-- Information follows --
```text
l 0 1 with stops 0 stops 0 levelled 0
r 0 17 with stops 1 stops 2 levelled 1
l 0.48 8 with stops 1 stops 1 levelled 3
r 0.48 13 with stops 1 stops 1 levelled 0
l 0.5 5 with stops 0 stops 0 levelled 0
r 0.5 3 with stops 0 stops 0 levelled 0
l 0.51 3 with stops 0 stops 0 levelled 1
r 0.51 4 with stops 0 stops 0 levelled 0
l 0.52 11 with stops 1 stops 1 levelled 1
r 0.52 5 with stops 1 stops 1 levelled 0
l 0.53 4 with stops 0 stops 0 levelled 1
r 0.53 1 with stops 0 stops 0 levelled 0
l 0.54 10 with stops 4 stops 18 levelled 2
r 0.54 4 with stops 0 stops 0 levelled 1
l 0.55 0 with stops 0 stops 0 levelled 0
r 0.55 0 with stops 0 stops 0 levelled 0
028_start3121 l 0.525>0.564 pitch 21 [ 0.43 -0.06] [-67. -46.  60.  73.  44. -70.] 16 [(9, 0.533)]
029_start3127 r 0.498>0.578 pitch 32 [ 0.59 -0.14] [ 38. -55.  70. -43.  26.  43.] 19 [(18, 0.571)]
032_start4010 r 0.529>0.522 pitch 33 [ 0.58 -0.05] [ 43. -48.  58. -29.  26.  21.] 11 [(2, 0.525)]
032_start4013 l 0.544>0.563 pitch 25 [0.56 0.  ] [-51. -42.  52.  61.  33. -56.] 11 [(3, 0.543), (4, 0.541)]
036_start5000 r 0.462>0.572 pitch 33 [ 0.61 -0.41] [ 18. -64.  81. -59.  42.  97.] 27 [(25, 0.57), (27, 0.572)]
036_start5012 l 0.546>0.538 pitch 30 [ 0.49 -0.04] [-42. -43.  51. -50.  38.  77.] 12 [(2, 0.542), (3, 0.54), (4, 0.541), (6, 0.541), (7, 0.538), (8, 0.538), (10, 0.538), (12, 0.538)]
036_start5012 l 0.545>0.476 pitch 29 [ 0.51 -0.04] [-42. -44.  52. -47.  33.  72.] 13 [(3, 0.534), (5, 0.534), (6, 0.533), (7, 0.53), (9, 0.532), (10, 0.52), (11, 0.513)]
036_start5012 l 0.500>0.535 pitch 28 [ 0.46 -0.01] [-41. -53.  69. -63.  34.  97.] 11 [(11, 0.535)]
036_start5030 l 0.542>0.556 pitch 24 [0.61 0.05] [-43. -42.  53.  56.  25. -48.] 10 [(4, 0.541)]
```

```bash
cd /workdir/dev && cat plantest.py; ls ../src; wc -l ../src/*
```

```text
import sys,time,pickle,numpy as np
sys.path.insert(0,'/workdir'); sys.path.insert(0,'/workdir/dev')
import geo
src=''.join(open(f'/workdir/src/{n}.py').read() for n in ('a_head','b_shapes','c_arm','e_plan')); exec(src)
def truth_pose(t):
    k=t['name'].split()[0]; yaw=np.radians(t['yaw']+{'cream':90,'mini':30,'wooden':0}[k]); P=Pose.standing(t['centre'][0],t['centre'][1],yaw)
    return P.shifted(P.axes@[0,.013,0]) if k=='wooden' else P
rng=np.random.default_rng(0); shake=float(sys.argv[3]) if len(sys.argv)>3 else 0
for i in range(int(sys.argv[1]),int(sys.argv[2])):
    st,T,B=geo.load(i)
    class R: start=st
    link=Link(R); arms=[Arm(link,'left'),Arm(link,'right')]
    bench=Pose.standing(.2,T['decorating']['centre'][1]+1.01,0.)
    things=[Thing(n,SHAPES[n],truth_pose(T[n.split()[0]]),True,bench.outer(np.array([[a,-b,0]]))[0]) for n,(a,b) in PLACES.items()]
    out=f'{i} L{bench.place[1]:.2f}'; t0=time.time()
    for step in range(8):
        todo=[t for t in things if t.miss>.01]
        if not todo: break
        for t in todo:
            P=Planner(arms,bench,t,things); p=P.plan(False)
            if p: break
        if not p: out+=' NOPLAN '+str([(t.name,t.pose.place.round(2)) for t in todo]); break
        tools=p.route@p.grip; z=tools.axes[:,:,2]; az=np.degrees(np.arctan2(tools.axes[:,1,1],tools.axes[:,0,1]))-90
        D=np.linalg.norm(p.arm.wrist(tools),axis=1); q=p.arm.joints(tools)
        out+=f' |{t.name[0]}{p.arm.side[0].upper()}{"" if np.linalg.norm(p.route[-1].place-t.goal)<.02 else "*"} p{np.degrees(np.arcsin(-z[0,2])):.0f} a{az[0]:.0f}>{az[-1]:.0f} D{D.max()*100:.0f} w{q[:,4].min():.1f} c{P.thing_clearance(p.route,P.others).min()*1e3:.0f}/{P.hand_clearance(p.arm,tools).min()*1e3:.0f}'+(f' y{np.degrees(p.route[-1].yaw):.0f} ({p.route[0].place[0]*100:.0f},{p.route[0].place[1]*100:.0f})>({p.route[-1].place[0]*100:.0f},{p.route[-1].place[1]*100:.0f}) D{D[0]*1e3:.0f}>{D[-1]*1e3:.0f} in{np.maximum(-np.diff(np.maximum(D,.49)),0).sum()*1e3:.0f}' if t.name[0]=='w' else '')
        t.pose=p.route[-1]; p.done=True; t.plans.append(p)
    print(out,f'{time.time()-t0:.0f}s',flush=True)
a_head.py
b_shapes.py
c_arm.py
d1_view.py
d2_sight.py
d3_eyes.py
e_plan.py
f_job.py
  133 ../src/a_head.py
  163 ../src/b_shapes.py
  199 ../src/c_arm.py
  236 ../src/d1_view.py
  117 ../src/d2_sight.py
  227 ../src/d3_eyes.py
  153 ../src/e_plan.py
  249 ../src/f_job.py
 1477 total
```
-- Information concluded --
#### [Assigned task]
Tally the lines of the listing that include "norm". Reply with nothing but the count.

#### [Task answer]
2